Why the PECS system should only be used for temporary relief

There is no doubt that the Picture Exchange Communication System (PECS) system is very efficient. It allows the child to communicate a need and understand the adult’s request, and consequently reduces the frustration of both people.

However, when the child is not deaf, we recommend that any replacement for complex verbal communication should be a temporary approach. This article aims to present some of the research foundation for our recommendation.

There can be many reasons why a person is not able to enunciate, ranging from an impairment of the cranial nerves or vagal system, to cortical damage, or damage to the auditory receptors to name only a few. Mendability’s goal is to help the child to express their needs and emotions vocally by repairing the damaged brain functions.

The PECS system was officially introduced as a tool in speech therapy at the end of 2000. It has great value but can only be considered as a temporary measure because of its inherent risks.

The brain of a child with speech delay is different in morphology, organization and level of activity from the brain of a child with no speech delay.
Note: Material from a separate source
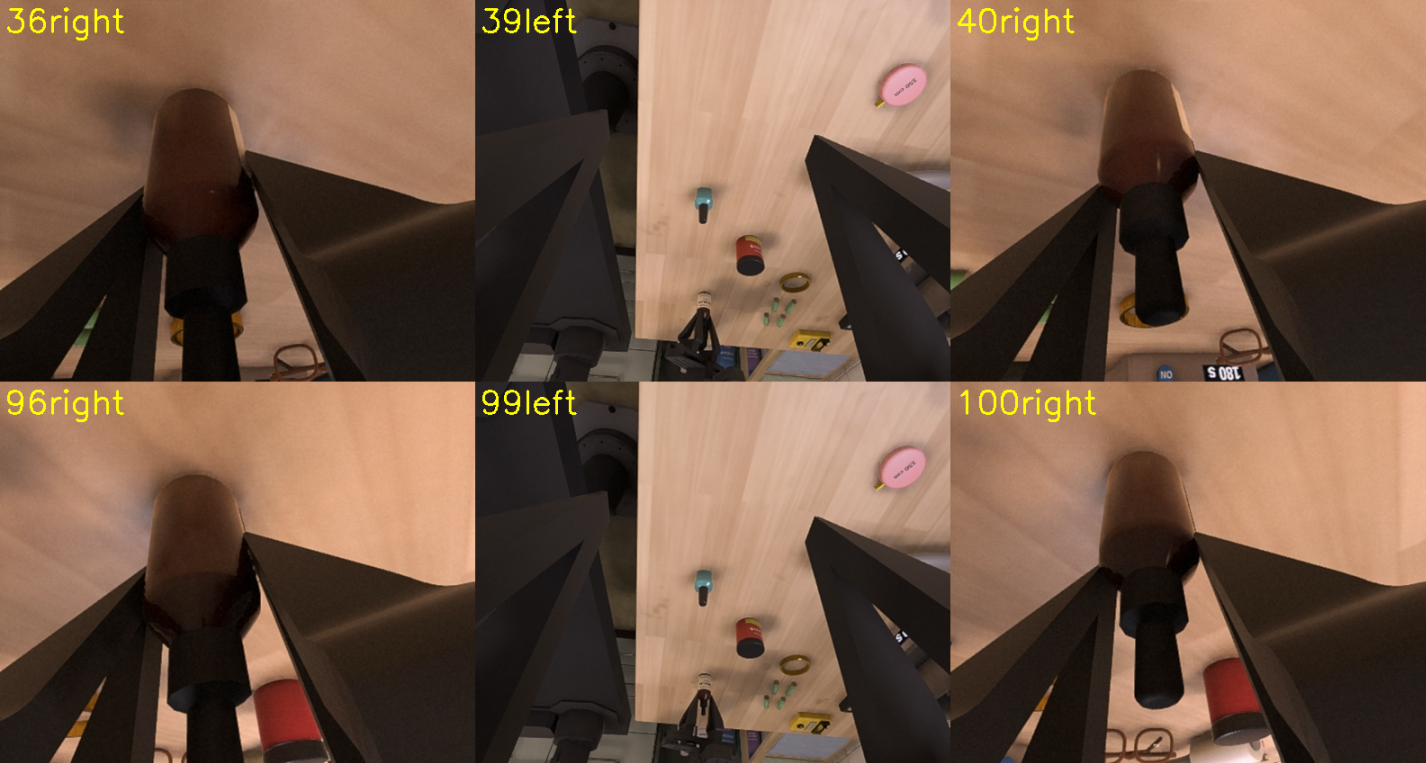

This was discovered in the first ever study of speech delay using fMRI conducted by Dr Atman (2003) at the Chicago Hospital. He concludes:

Speech-delayed children aged 4 years and older demonstrated a statistically significant increase in right temporal dominance activation, compared with controls (44% vs. 86%). (To be noted here that speech is dominantly processed on the left side of the brain).

Those children also had a statistically significant decrease in total brain activation, compared with controls (46% vs. 82%).

Based on these findings, we can expect that children with speech delay will not be able to access naturally and develop their  speech areas, which will lead to a constantly increasing deficit unless the initial damage is mended.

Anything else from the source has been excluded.